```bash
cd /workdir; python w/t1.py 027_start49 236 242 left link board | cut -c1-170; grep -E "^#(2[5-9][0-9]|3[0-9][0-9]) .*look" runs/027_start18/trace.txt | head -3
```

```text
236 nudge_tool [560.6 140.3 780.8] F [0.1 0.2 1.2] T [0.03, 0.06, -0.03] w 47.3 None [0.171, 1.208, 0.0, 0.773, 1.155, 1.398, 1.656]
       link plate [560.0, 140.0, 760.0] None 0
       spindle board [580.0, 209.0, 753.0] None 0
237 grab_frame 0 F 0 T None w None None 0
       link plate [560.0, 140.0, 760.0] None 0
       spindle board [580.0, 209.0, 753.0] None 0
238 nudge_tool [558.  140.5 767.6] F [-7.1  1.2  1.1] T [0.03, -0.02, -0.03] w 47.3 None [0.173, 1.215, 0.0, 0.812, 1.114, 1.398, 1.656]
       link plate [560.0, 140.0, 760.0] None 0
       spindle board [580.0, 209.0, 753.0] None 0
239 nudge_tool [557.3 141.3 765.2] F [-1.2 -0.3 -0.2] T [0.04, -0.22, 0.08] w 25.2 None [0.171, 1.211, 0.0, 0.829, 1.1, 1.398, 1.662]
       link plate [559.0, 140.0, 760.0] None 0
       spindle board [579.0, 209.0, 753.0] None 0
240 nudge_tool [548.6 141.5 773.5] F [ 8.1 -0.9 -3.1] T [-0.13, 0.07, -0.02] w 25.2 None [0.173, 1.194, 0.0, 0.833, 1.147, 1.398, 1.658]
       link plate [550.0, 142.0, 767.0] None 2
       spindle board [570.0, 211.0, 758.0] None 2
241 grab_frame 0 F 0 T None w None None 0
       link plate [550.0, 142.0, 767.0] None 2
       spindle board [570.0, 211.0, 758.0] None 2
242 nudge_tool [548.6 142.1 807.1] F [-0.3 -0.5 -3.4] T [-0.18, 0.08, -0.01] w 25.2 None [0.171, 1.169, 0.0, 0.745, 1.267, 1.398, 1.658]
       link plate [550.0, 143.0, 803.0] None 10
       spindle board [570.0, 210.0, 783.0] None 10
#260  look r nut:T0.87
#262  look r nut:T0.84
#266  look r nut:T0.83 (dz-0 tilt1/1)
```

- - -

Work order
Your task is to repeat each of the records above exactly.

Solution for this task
```bash
cd /workdir; python w/t1.py 027_start49 236 242 left link board | cut -c1-170; grep -E "^#(2[5-9][0-9]|3[0-9][0-9]) .*look" runs/027_start18/trace.txt | head -3
```

```text
236 nudge_tool [560.6 140.3 780.8] F [0.1 0.2 1.2] T [0.03, 0.06, -0.03] w 47.3 None [0.171, 1.208, 0.0, 0.773, 1.155, 1.398, 1.656]
       link plate [560.0, 140.0, 760.0] None 0
       spindle board [580.0, 209.0, 753.0] None 0
237 grab_frame 0 F 0 T None w None None 0
       link plate [560.0, 140.0, 760.0] None 0
       spindle board [580.0, 209.0, 753.0] None 0
238 nudge_tool [558.  140.5 767.6] F [-7.1  1.2  1.1] T [0.03, -0.02, -0.03] w 47.3 None [0.173, 1.215, 0.0, 0.812, 1.114, 1.398, 1.656]
       link plate [560.0, 140.0, 760.0] None 0
       spindle board [580.0, 209.0, 753.0] None 0
239 nudge_tool [557.3 141.3 765.2] F [-1.2 -0.3 -0.2] T [0.04, -0.22, 0.08] w 25.2 None [0.171, 1.211, 0.0, 0.829, 1.1, 1.398, 1.662]
       link plate [559.0, 140.0, 760.0] None 0
       spindle board [579.0, 209.0, 753.0] None 0
240 nudge_tool [548.6 141.5 773.5] F [ 8.1 -0.9 -3.1] T [-0.13, 0.07, -0.02] w 25.2 None [0.173, 1.194, 0.0, 0.833, 1.147, 1.398, 1.658]
       link plate [550.0, 142.0, 767.0] None 2
       spindle board [570.0, 211.0, 758.0] None 2
241 grab_frame 0 F 0 T None w None None 0
       link plate [550.0, 142.0, 767.0] None 2
       spindle board [570.0, 211.0, 758.0] None 2
242 nudge_tool [548.6 142.1 807.1] F [-0.3 -0.5 -3.4] T [-0.18, 0.08, -0.01] w 25.2 None [0.171, 1.169, 0.0, 0.745, 1.267, 1.398, 1.658]
       link plate [550.0, 143.0, 803.0] None 10
       spindle board [570.0, 210.0, 783.0] None 10
#260  look r nut:T0.87
#262  look r nut:T0.84
#266  look r nut:T0.83 (dz-0 tilt1/1)
```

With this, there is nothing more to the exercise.